Mash sweet potatoes until smooth. Beat in melted butter, brown sugar, cream, eggs, vanilla, cinnamon, nutmeg and salt until silky. Taste and adjust sweetness.
Mix brown sugar and flour. Cut in cold butter with your fingers until crumbly. Stir in pecan halves.
Spread sweet potato filling in a buttered 9×13 baking dish. Top evenly with pecan streusel. Bake at 350°F for 35–40 minutes until topping is caramelized and filling is set.
Don't put the casserole too high in the oven or the streusel burns before the filling is hot through.
Roasting the sweet potatoes rather than boiling concentrates their flavor and reduces water content.
The casserole can be assembled (without streusel) up to 2 days ahead and refrigerated.
Add streusel fresh just before baking — it stays crispy and doesn't absorb moisture overnight.
For the marshmallow version: spread 3 cups mini marshmallows over the top in the last 10 minutes of baking.
Marshmallow topped: use 3 cups mini marshmallows instead of streusel for the retro classic.
Maple Sweet Potato Casserole: replace brown sugar with pure maple syrup in the filling.
Savory Sweet Potato Casserole: omit sugar, add Parmesan, rosemary and garlic for a savory side.
Refrigerate covered up to 3 days. Reheat at 325°F covered with foil for 20 minutes. Topping loses crispiness on storage — freshen under the broiler for 2 minutes.
Sweet potatoes have been grown in the American South since the earliest colonial period. The sweet potato casserole as a Thanksgiving dish emerged in the mid-20th century, largely through the marketing efforts of companies like Kraft and Campbells who added it to their holiday recipe cards. The marshmallow topping was introduced by the Angelus Marshmallow Company in 1917 to promote sales.
Yes — drain and rinse three 15-ounce cans of plain sweet potatoes, avoiding 'candied yams' packed in heavy syrup, which would make the filling cloying. Canned potatoes are already fully soft, so skip the boiling step and mash them directly with the butter, cream, and spices. The flavor is a little less nuanced than fresh-roasted, but on a busy Thanksgiving the convenience is hard to argue with.
This is one of Thanksgiving's genuine dividing lines, and there's no wrong answer. Pecan streusel offers buttery crunch and a more grown-up, less sugary profile that balances the sweet filling. Marshmallows deliver pure mid-century nostalgia and a toasted, gooey top that kids adore. Plenty of cooks split the difference — streusel on one half, marshmallows on the other — and let guests choose their side.
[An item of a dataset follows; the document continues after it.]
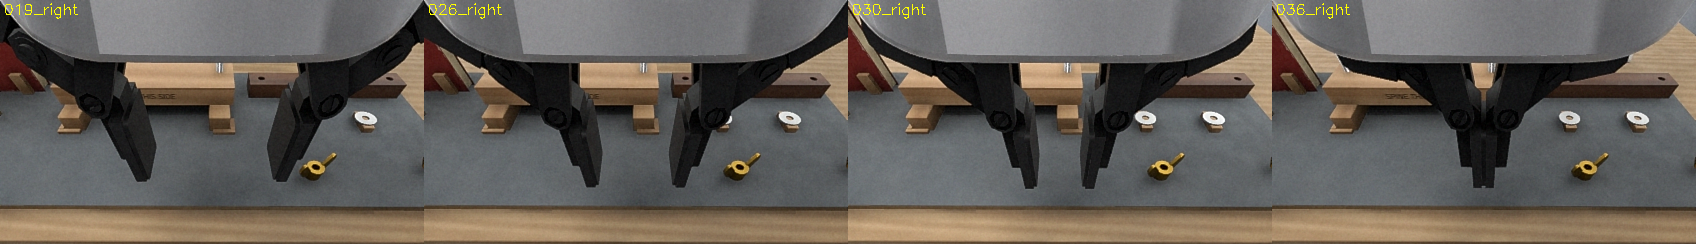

Yes, and it's actually better for it — the spiced filling deepens as it rests. Make the mashed filling up to 3 days ahead, spread it in the baking dish, cover, and refrigerate. Keep the streusel separate (it turns soggy if it sits on the filling overnight), scatter it on just before baking, and add about 15 extra minutes since the casserole starts cold.
In American grocery stores, almost everything labeled 'yam' is actually an orange-fleshed sweet potato — true yams are starchy, white-fleshed African and Asian tubers rarely sold in mainstream supermarkets. The mislabeling dates to mid-century marketing that used 'yam' to distinguish soft orange varieties from paler, firmer sweet potatoes. For this casserole, choose orange-fleshed varieties like Beauregard, Jewel, or Garnet.